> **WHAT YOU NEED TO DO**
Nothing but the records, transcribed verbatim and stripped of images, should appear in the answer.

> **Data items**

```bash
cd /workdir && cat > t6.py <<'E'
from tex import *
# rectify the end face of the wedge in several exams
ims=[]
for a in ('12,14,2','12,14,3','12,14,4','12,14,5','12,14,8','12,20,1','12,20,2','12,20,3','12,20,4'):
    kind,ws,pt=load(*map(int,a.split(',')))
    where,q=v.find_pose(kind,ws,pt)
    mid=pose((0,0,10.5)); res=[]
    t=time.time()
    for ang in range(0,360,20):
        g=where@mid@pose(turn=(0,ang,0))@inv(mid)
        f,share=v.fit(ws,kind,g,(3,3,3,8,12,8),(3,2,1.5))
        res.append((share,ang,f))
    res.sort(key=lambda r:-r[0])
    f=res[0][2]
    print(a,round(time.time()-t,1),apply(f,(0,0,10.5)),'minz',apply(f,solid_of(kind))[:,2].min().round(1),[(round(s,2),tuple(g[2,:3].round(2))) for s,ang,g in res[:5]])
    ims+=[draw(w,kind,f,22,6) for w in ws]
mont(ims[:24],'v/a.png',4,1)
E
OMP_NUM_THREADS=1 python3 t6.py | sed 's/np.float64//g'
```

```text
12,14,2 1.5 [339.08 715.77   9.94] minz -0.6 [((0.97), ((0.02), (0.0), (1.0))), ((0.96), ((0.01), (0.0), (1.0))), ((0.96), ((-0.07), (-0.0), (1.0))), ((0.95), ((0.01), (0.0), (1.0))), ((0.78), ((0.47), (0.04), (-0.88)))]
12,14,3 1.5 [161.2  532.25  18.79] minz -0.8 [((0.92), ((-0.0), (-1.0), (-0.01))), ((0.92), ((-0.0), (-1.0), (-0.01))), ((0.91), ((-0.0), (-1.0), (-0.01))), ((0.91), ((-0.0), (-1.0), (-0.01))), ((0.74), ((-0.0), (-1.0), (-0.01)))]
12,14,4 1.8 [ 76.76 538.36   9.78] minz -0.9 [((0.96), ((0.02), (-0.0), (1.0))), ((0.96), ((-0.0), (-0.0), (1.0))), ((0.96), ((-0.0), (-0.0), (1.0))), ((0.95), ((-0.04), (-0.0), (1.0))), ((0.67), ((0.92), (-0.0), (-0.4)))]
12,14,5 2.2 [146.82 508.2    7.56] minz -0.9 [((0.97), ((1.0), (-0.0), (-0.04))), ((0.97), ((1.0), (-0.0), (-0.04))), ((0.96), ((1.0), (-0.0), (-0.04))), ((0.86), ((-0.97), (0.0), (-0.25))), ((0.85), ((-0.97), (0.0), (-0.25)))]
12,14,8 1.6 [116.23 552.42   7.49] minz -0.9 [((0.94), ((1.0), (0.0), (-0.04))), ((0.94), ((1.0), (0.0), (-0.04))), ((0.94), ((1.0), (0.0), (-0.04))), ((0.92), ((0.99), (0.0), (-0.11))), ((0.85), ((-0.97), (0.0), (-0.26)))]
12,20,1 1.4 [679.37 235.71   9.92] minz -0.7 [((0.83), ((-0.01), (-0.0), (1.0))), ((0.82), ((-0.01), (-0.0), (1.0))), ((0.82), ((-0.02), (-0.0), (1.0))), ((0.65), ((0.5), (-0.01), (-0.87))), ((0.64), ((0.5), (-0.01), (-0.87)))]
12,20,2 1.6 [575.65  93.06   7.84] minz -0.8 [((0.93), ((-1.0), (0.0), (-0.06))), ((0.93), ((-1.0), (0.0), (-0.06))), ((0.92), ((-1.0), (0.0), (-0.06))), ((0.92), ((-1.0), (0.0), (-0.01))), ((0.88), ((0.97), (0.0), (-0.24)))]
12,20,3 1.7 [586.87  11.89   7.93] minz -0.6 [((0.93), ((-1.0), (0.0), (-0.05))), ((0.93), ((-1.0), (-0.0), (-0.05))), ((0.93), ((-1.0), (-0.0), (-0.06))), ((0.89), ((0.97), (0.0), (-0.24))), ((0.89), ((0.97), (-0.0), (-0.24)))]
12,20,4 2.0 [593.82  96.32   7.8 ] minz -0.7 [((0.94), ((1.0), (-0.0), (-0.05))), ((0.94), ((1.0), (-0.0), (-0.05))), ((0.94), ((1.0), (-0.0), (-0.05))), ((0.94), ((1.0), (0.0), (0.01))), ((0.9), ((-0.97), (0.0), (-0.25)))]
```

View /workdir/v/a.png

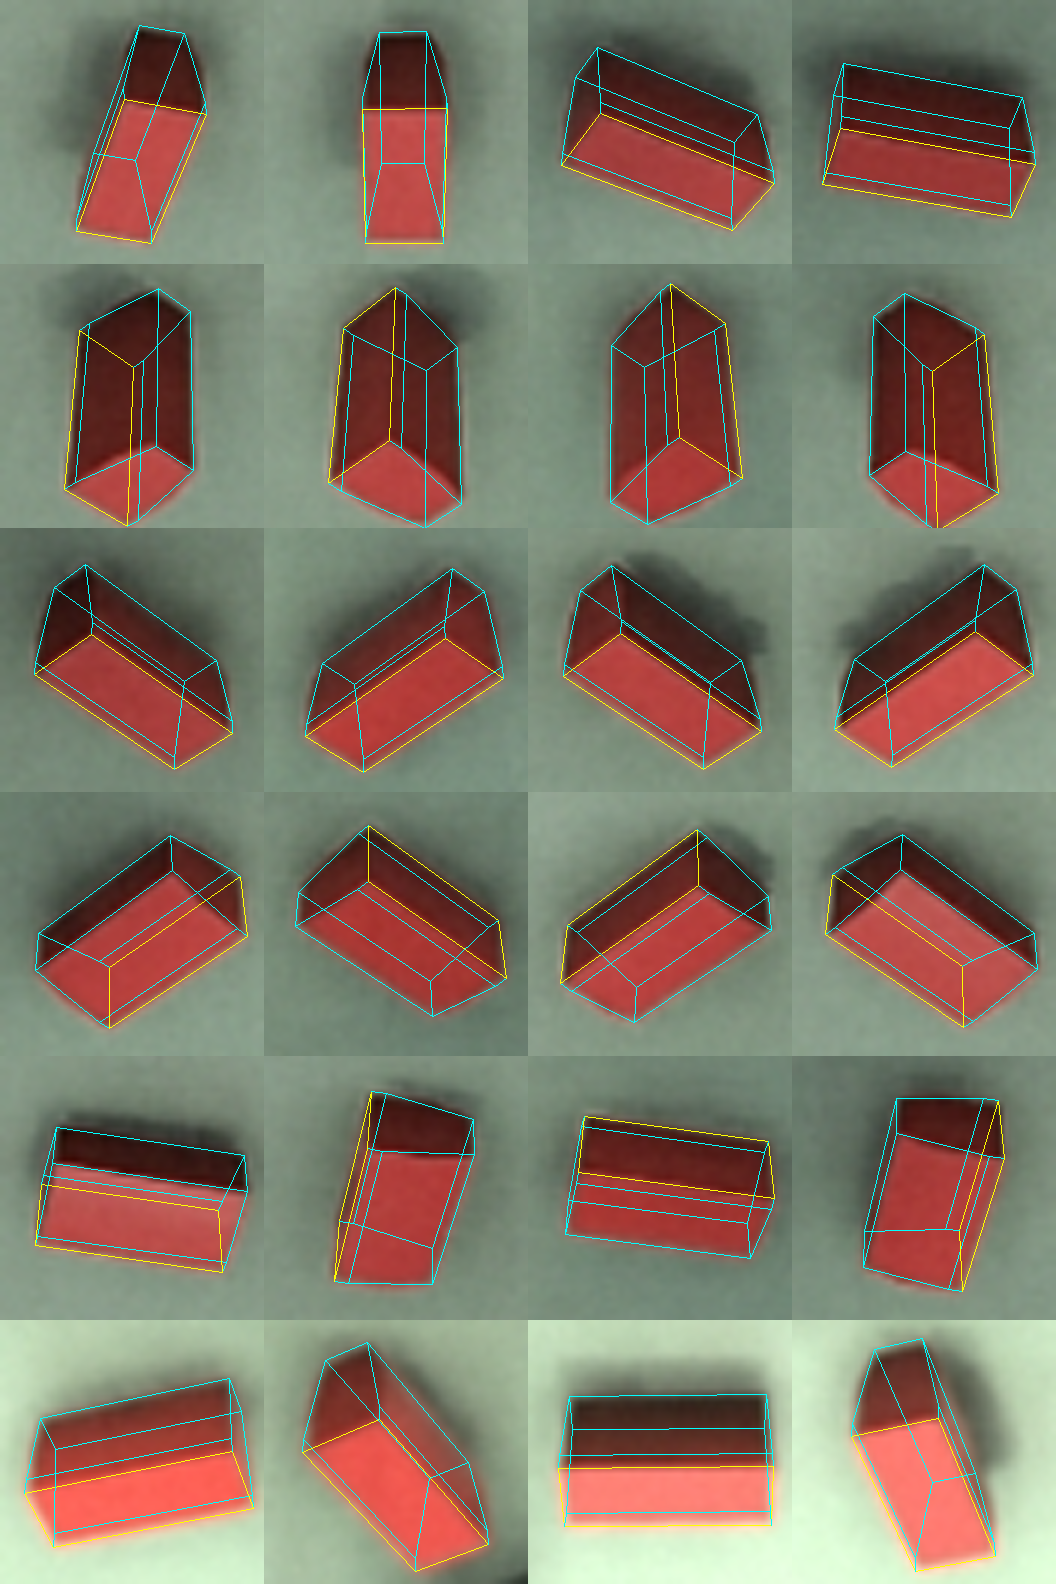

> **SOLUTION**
```bash
cd /workdir && cat > t6.py <<'E'
from tex import *
# rectify the end face of the wedge in several exams
ims=[]
for a in ('12,14,2','12,14,3','12,14,4','12,14,5','12,14,8','12,20,1','12,20,2','12,20,3','12,20,4'):
    kind,ws,pt=load(*map(int,a.split(',')))
    where,q=v.find_pose(kind,ws,pt)
    mid=pose((0,0,10.5)); res=[]
    t=time.time()
    for ang in range(0,360,20):
        g=where@mid@pose(turn=(0,ang,0))@inv(mid)
        f,share=v.fit(ws,kind,g,(3,3,3,8,12,8),(3,2,1.5))
        res.append((share,ang,f))
    res.sort(key=lambda r:-r[0])
    f=res[0][2]
    print(a,round(time.time()-t,1),apply(f,(0,0,10.5)),'minz',apply(f,solid_of(kind))[:,2].min().round(1),[(round(s,2),tuple(g[2,:3].round(2))) for s,ang,g in res[:5]])
    ims+=[draw(w,kind,f,22,6) for w in ws]
mont(ims[:24],'v/a.png',4,1)
E
OMP_NUM_THREADS=1 python3 t6.py | sed 's/np.float64//g'
```

```text
12,14,2 1.5 [339.08 715.77   9.94] minz -0.6 [((0.97), ((0.02), (0.0), (1.0))), ((0.96), ((0.01), (0.0), (1.0))), ((0.96), ((-0.07), (-0.0), (1.0))), ((0.95), ((0.01), (0.0), (1.0))), ((0.78), ((0.47), (0.04), (-0.88)))]
12,14,3 1.5 [161.2  532.25  18.79] minz -0.8 [((0.92), ((-0.0), (-1.0), (-0.01))), ((0.92), ((-0.0), (-1.0), (-0.01))), ((0.91), ((-0.0), (-1.0), (-0.01))), ((0.91), ((-0.0), (-1.0), (-0.01))), ((0.74), ((-0.0), (-1.0), (-0.01)))]
12,14,4 1.8 [ 76.76 538.36   9.78] minz -0.9 [((0.96), ((0.02), (-0.0), (1.0))), ((0.96), ((-0.0), (-0.0), (1.0))), ((0.96), ((-0.0), (-0.0), (1.0))), ((0.95), ((-0.04), (-0.0), (1.0))), ((0.67), ((0.92), (-0.0), (-0.4)))]
12,14,5 2.2 [146.82 508.2    7.56] minz -0.9 [((0.97), ((1.0), (-0.0), (-0.04))), ((0.97), ((1.0), (-0.0), (-0.04))), ((0.96), ((1.0), (-0.0), (-0.04))), ((0.86), ((-0.97), (0.0), (-0.25))), ((0.85), ((-0.97), (0.0), (-0.25)))]
12,14,8 1.6 [116.23 552.42   7.49] minz -0.9 [((0.94), ((1.0), (0.0), (-0.04))), ((0.94), ((1.0), (0.0), (-0.04))), ((0.94), ((1.0), (0.0), (-0.04))), ((0.92), ((0.99), (0.0), (-0.11))), ((0.85), ((-0.97), (0.0), (-0.26)))]
12,20,1 1.4 [679.37 235.71   9.92] minz -0.7 [((0.83), ((-0.01), (-0.0), (1.0))), ((0.82), ((-0.01), (-0.0), (1.0))), ((0.82), ((-0.02), (-0.0), (1.0))), ((0.65), ((0.5), (-0.01), (-0.87))), ((0.64), ((0.5), (-0.01), (-0.87)))]
12,20,2 1.6 [575.65  93.06   7.84] minz -0.8 [((0.93), ((-1.0), (0.0), (-0.06))), ((0.93), ((-1.0), (0.0), (-0.06))), ((0.92), ((-1.0), (0.0), (-0.06))), ((0.92), ((-1.0), (0.0), (-0.01))), ((0.88), ((0.97), (0.0), (-0.24)))]
12,20,3 1.7 [586.87  11.89   7.93] minz -0.6 [((0.93), ((-1.0), (0.0), (-0.05))), ((0.93), ((-1.0), (-0.0), (-0.05))), ((0.93), ((-1.0), (-0.0), (-0.06))), ((0.89), ((0.97), (0.0), (-0.24))), ((0.89), ((0.97), (-0.0), (-0.24)))]
12,20,4 2.0 [593.82  96.32   7.8 ] minz -0.7 [((0.94), ((1.0), (-0.0), (-0.05))), ((0.94), ((1.0), (-0.0), (-0.05))), ((0.94), ((1.0), (-0.0), (-0.05))), ((0.94), ((1.0), (0.0), (0.01))), ((0.9), ((-0.97), (0.0), (-0.25)))]
```

View /workdir/v/a.png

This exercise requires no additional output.